La sonnette retentit dans l’appartement silencieux. Mon cœur s’emballe aussitôt. J’essuie mes mains moites sur mon short en jean et vais ouvrir. Lucas se tient sur le seuil, un sac de courses à la main, son sourire en coin déjà chargé de sous-entendus.
— Salut, murmure-t-il en entrant. J’ai pris ce qu’il faut pour le déjeuner.
Je referme la porte derrière lui. À vingt-trois ans, je me sens soudain nerveuse comme une adolescente, pourtant je sais exactement pourquoi je l’ai invité cet après-midi. Nous travaillons ensemble depuis six mois sur le même projet chez l’éditeur. Nos discussions au bureau ont dérivé petit à petit vers des confidences plus intimes. Aujourd’hui, nous sommes seuls, sans collègues, sans deadline.

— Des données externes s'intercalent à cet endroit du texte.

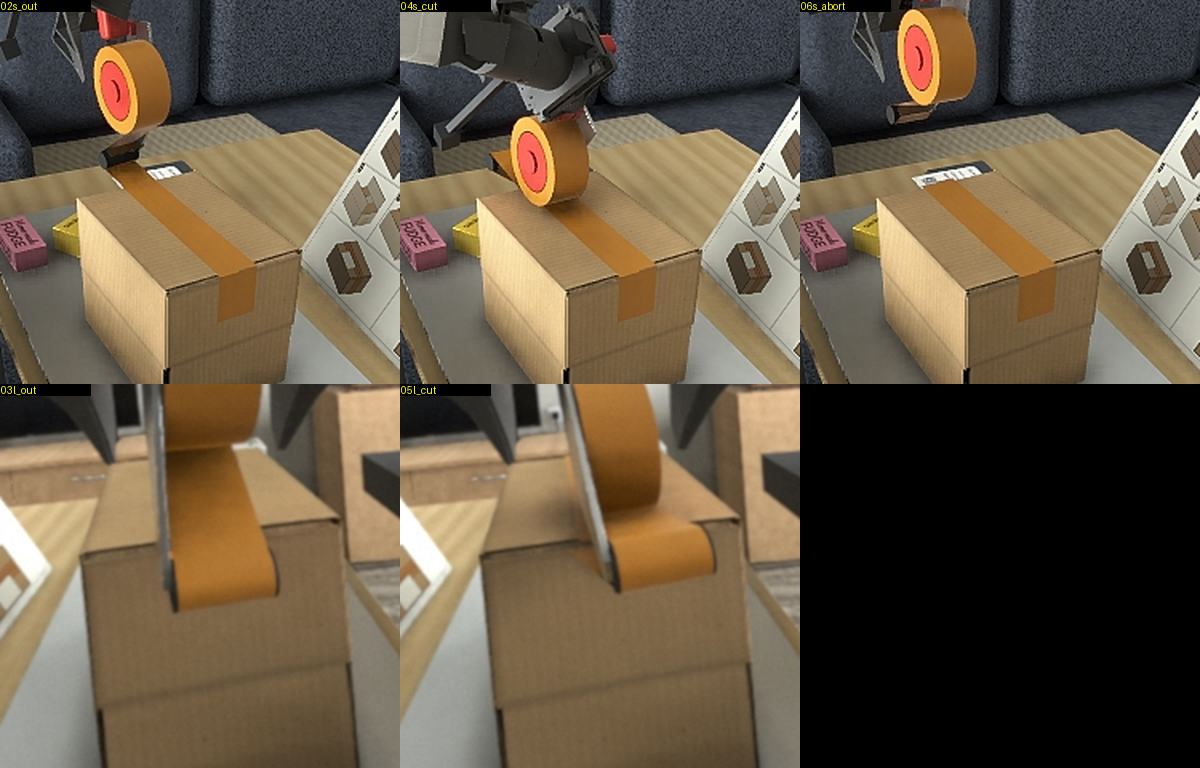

Il pose le sac sur la table basse du salon. Le soleil de quatorze heures filtre à travers les voilages, baignant la pièce d’une lumière chaude. Je m’assois sur le canapé, les jambes repliées sous moi. Lucas, vingt-huit ans, reste debout un instant, comme s’il attendait mon signal.
— Tu veux boire quelque chose ? je demande, la voix un peu rauque.
— Un verre d’eau suffira. Je n’ai pas très faim… de nourriture.
Ses yeux descendent lentement sur mes cuisses nues. Je sens la chaleur monter dans mon ventre. Il s’installe à côté de moi, assez près pour que nos genoux se frôlent. Le silence s’étire, lourd de tout ce que nous n’avons pas encore osé dire au bureau.
— Tu sais pourquoi je suis venu, n’est-ce pas ? souffle-t-il en posant sa main sur mon genou.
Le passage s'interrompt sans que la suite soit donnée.